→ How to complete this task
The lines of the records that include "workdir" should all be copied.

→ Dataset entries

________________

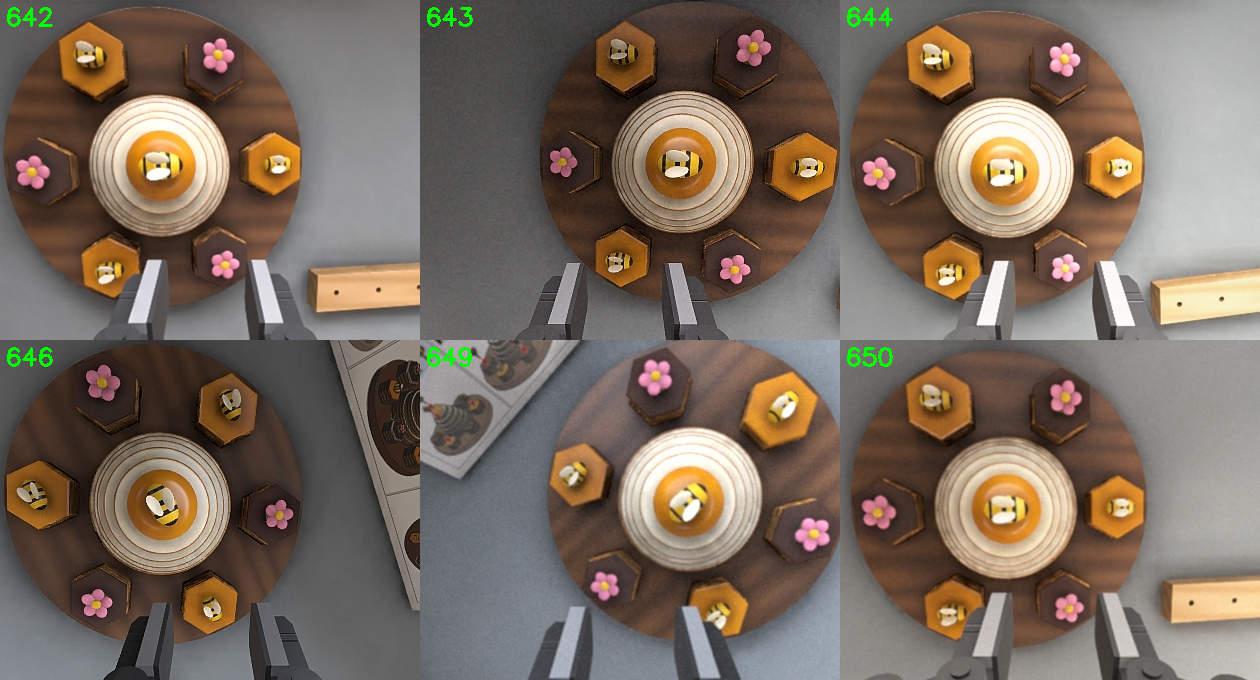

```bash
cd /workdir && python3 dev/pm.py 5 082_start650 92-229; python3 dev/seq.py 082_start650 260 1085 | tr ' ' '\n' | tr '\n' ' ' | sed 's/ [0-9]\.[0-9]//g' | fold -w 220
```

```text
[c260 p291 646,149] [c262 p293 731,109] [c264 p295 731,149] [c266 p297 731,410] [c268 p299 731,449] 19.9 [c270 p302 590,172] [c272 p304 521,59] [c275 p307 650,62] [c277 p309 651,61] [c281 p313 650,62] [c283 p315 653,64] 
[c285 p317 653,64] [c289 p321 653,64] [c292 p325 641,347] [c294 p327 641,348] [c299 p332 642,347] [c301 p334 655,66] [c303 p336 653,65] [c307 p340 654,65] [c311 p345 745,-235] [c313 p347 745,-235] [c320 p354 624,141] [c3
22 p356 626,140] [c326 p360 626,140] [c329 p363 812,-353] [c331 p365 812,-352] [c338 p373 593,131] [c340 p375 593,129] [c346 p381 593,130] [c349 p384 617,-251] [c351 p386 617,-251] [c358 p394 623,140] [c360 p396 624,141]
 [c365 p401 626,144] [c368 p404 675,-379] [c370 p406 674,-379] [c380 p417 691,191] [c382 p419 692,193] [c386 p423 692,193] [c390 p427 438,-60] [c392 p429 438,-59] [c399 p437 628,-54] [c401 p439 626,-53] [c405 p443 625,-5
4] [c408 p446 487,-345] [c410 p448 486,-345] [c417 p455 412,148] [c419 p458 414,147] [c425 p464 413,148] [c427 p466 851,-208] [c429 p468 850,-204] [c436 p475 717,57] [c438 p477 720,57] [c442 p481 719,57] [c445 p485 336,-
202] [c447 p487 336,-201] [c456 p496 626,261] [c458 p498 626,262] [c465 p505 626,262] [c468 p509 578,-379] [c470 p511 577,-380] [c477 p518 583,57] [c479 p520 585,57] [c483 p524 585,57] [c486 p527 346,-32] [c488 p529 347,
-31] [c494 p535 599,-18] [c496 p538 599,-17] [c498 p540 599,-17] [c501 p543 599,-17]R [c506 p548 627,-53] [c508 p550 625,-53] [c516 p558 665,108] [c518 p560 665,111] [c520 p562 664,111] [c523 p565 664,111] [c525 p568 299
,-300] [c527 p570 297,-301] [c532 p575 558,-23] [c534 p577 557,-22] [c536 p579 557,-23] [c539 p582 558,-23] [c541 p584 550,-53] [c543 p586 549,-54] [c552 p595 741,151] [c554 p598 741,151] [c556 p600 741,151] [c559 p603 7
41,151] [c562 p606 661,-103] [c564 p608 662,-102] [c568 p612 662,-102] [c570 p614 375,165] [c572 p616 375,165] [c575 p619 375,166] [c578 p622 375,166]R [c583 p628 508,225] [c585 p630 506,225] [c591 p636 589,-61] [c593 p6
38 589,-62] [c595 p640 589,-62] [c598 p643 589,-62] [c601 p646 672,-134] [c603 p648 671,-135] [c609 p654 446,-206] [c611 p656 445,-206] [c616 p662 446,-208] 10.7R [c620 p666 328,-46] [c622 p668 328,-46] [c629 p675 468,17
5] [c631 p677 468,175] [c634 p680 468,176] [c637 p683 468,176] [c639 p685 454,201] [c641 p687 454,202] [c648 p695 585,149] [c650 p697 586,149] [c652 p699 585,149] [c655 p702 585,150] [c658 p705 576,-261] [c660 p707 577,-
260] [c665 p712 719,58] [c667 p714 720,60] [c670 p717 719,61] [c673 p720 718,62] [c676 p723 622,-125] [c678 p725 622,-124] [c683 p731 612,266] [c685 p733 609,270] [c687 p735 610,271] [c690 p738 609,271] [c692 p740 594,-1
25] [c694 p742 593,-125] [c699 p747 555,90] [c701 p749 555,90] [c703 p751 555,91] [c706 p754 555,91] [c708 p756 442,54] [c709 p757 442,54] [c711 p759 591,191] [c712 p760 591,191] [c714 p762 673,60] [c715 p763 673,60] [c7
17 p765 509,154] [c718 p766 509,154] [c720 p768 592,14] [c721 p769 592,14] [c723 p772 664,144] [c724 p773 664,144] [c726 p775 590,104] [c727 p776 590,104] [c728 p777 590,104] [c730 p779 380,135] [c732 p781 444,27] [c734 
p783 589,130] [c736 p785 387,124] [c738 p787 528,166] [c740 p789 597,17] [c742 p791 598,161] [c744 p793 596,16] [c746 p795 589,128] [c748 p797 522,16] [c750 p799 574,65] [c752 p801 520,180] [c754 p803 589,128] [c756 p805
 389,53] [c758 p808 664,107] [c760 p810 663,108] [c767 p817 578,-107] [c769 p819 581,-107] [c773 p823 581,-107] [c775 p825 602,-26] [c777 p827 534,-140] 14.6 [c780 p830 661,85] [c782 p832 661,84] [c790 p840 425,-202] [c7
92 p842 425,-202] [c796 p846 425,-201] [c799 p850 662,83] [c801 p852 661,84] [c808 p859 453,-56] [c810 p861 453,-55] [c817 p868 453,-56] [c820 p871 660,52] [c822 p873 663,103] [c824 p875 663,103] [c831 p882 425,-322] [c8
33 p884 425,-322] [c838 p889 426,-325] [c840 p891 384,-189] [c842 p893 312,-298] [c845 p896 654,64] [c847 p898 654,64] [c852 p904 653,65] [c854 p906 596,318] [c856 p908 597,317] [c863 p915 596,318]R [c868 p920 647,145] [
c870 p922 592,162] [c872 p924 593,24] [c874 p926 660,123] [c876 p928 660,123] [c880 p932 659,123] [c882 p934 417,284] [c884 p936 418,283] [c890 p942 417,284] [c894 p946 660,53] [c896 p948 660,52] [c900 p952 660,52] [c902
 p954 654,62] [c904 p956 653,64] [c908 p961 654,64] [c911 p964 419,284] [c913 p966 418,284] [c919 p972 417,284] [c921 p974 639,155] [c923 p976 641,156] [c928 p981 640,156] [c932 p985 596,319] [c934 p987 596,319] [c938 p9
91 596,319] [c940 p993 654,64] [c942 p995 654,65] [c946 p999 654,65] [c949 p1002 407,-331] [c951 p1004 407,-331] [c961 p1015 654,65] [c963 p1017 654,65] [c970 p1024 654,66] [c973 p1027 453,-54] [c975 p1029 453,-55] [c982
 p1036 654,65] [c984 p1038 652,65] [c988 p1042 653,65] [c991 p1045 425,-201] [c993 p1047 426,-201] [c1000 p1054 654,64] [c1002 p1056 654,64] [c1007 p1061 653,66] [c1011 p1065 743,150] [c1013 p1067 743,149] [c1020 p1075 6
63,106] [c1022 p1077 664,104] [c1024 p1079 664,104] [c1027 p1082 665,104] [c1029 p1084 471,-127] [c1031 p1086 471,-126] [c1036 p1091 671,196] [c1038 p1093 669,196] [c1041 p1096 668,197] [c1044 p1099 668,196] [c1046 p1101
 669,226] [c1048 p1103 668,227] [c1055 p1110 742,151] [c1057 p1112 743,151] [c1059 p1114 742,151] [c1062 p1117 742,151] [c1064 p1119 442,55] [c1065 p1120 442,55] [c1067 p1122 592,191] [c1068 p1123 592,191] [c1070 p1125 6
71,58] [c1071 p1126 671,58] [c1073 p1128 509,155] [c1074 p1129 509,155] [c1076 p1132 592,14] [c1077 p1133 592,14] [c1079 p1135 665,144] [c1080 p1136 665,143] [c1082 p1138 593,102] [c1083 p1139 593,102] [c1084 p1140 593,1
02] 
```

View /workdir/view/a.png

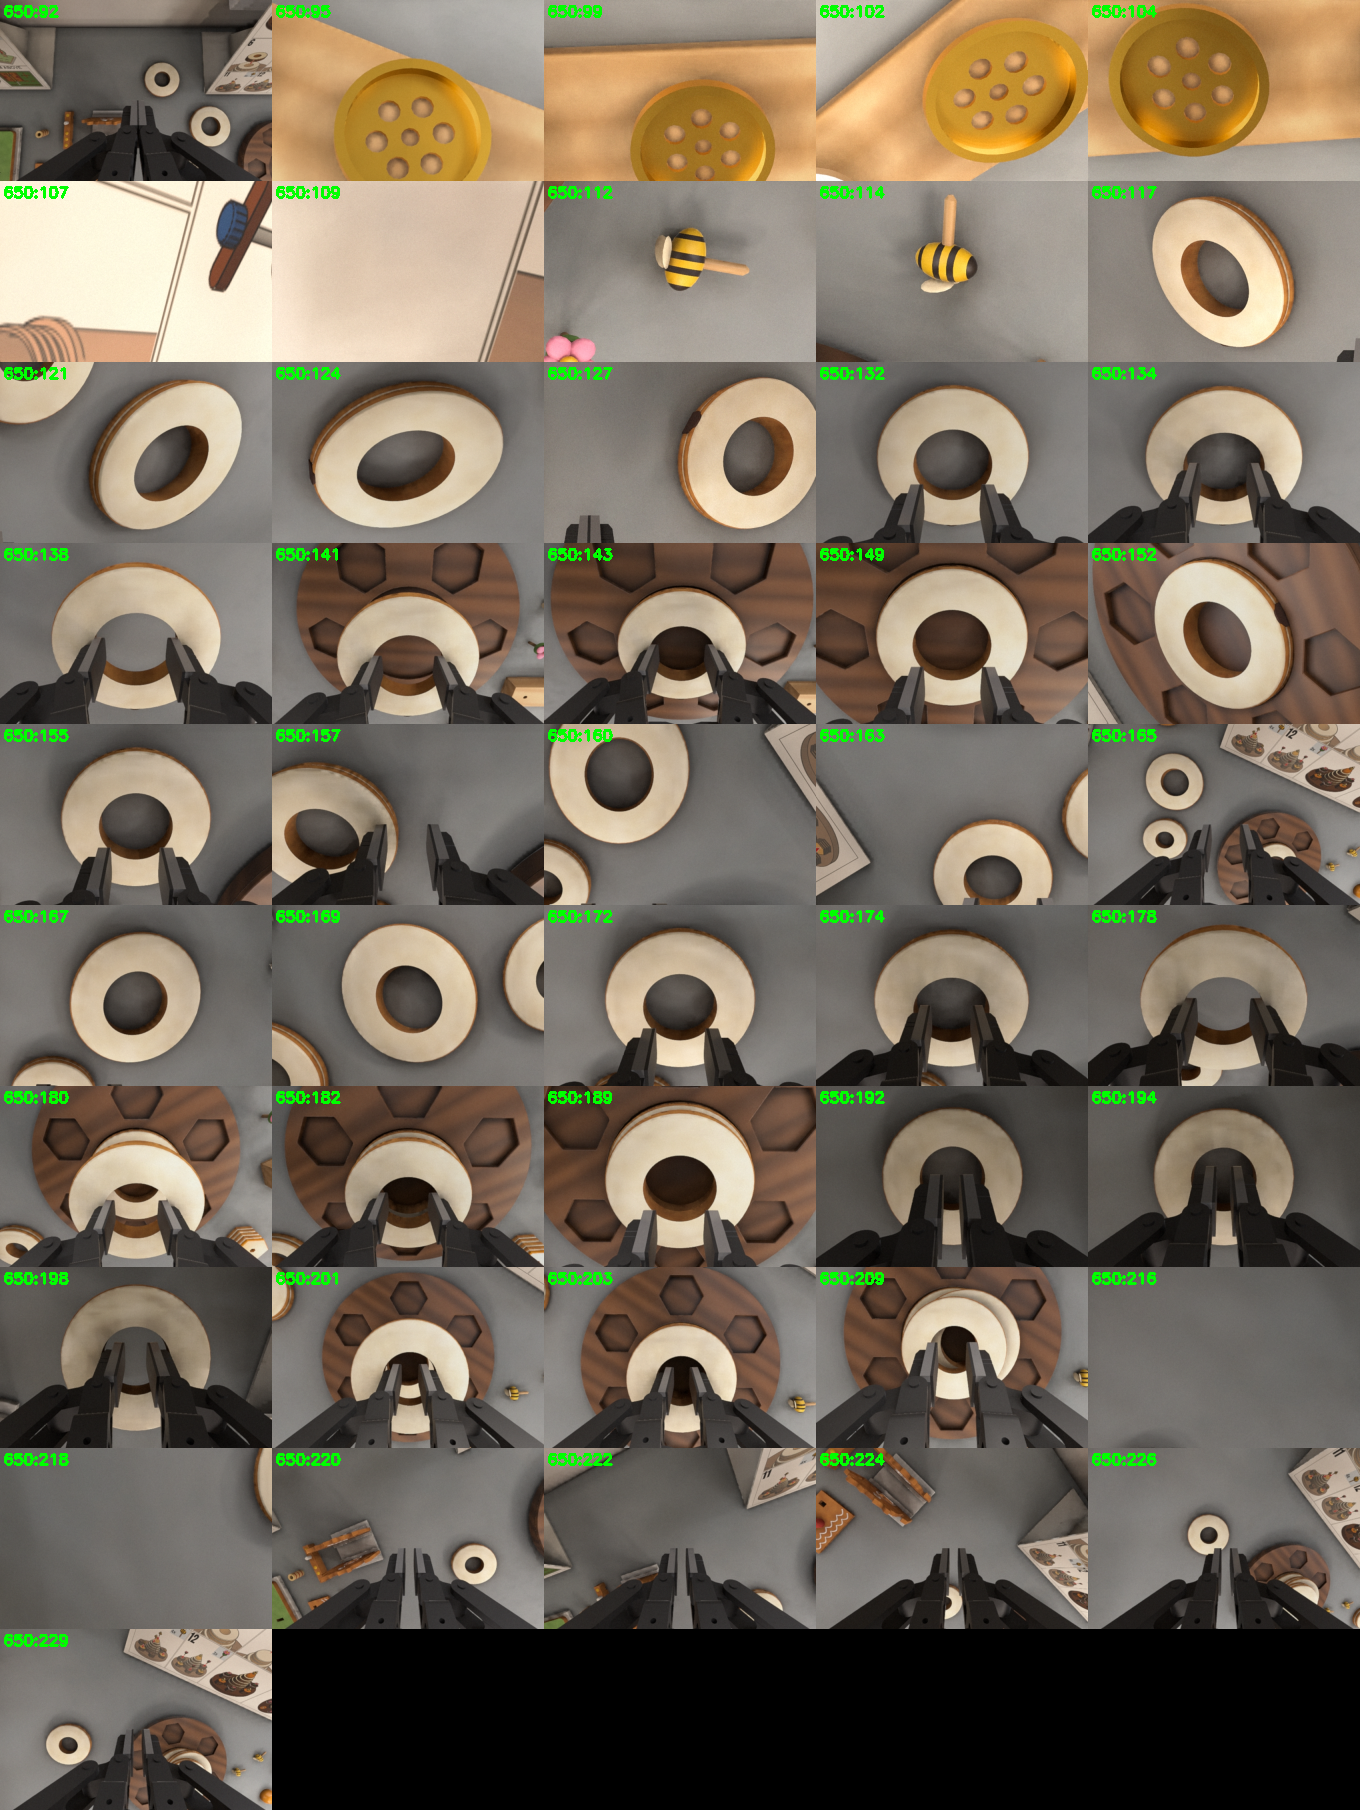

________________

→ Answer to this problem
cd /workdir && python3 dev/pm.py 5 082_start650 92-229; python3 dev/seq.py 082_start650 260 1085 | tr ' ' '\n' | tr '\n' ' ' | sed 's/ [0-9]\.[0-9]//g' | fold -w 220
View /workdir/view/a.png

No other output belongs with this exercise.